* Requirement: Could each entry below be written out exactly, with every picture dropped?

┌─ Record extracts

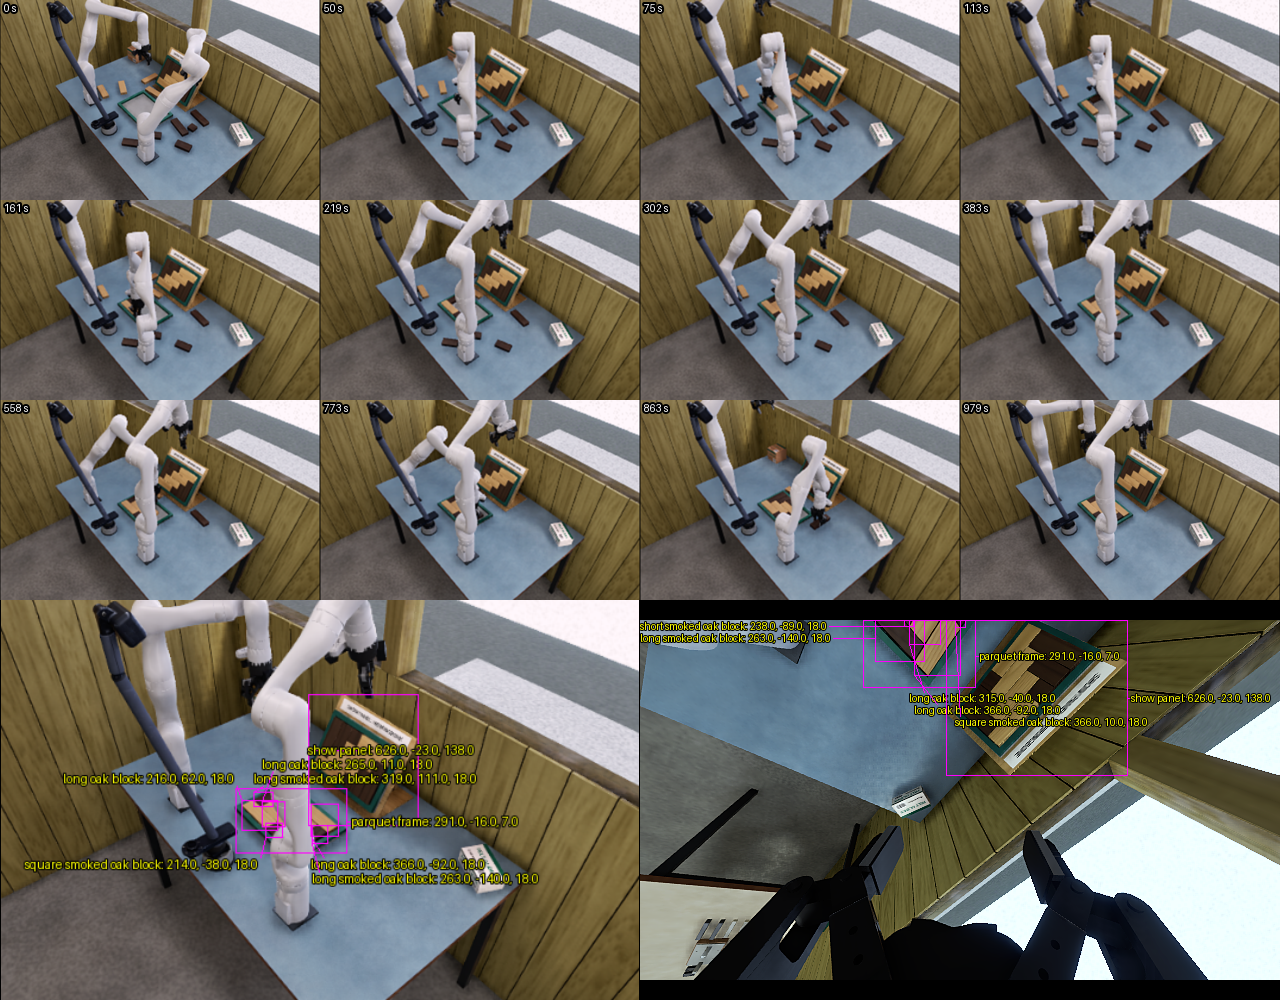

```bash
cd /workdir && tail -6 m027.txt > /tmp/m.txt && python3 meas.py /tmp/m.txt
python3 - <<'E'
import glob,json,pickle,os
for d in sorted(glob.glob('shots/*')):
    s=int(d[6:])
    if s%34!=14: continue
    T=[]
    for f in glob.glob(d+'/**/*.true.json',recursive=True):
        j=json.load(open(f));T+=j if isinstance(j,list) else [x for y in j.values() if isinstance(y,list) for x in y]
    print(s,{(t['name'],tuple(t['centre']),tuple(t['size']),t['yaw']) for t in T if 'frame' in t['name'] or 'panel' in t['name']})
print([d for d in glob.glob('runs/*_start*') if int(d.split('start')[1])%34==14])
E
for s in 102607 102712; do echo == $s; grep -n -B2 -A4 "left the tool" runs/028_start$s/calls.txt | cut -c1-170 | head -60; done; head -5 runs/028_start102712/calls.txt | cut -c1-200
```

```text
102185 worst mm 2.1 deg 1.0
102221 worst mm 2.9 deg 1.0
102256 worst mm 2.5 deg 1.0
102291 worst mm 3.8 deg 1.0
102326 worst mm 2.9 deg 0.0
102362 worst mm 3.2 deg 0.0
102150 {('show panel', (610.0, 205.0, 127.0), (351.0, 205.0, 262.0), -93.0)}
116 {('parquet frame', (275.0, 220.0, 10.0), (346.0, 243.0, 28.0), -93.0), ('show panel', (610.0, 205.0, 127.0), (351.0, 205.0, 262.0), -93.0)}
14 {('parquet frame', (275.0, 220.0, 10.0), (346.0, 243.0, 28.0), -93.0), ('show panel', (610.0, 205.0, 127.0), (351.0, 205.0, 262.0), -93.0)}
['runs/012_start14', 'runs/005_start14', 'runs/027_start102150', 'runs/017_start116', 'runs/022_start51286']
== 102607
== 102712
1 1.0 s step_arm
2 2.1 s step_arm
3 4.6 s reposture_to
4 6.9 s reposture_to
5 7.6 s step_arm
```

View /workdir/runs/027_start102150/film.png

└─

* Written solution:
```bash
cd /workdir && tail -6 m027.txt > /tmp/m.txt && python3 meas.py /tmp/m.txt
python3 - <<'E'
import glob,json,pickle,os
for d in sorted(glob.glob('shots/*')):
    s=int(d[6:])
    if s%34!=14: continue
    T=[]
    for f in glob.glob(d+'/**/*.true.json',recursive=True):
        j=json.load(open(f));T+=j if isinstance(j,list) else [x for y in j.values() if isinstance(y,list) for x in y]
    print(s,{(t['name'],tuple(t['centre']),tuple(t['size']),t['yaw']) for t in T if 'frame' in t['name'] or 'panel' in t['name']})
print([d for d in glob.glob('runs/*_start*') if int(d.split('start')[1])%34==14])
E
for s in 102607 102712; do echo == $s; grep -n -B2 -A4 "left the tool" runs/028_start$s/calls.txt | cut -c1-170 | head -60; done; head -5 runs/028_start102712/calls.txt | cut -c1-200
```

```text
102185 worst mm 2.1 deg 1.0
102221 worst mm 2.9 deg 1.0
102256 worst mm 2.5 deg 1.0
102291 worst mm 3.8 deg 1.0
102326 worst mm 2.9 deg 0.0
102362 worst mm 3.2 deg 0.0
102150 {('show panel', (610.0, 205.0, 127.0), (351.0, 205.0, 262.0), -93.0)}
116 {('parquet frame', (275.0, 220.0, 10.0), (346.0, 243.0, 28.0), -93.0), ('show panel', (610.0, 205.0, 127.0), (351.0, 205.0, 262.0), -93.0)}
14 {('parquet frame', (275.0, 220.0, 10.0), (346.0, 243.0, 28.0), -93.0), ('show panel', (610.0, 205.0, 127.0), (351.0, 205.0, 262.0), -93.0)}
['runs/012_start14', 'runs/005_start14', 'runs/027_start102150', 'runs/017_start116', 'runs/022_start51286']
== 102607
== 102712
1 1.0 s step_arm
2 2.1 s step_arm
3 4.6 s reposture_to
4 6.9 s reposture_to
5 7.6 s step_arm
```

View /workdir/runs/027_start102150/film.png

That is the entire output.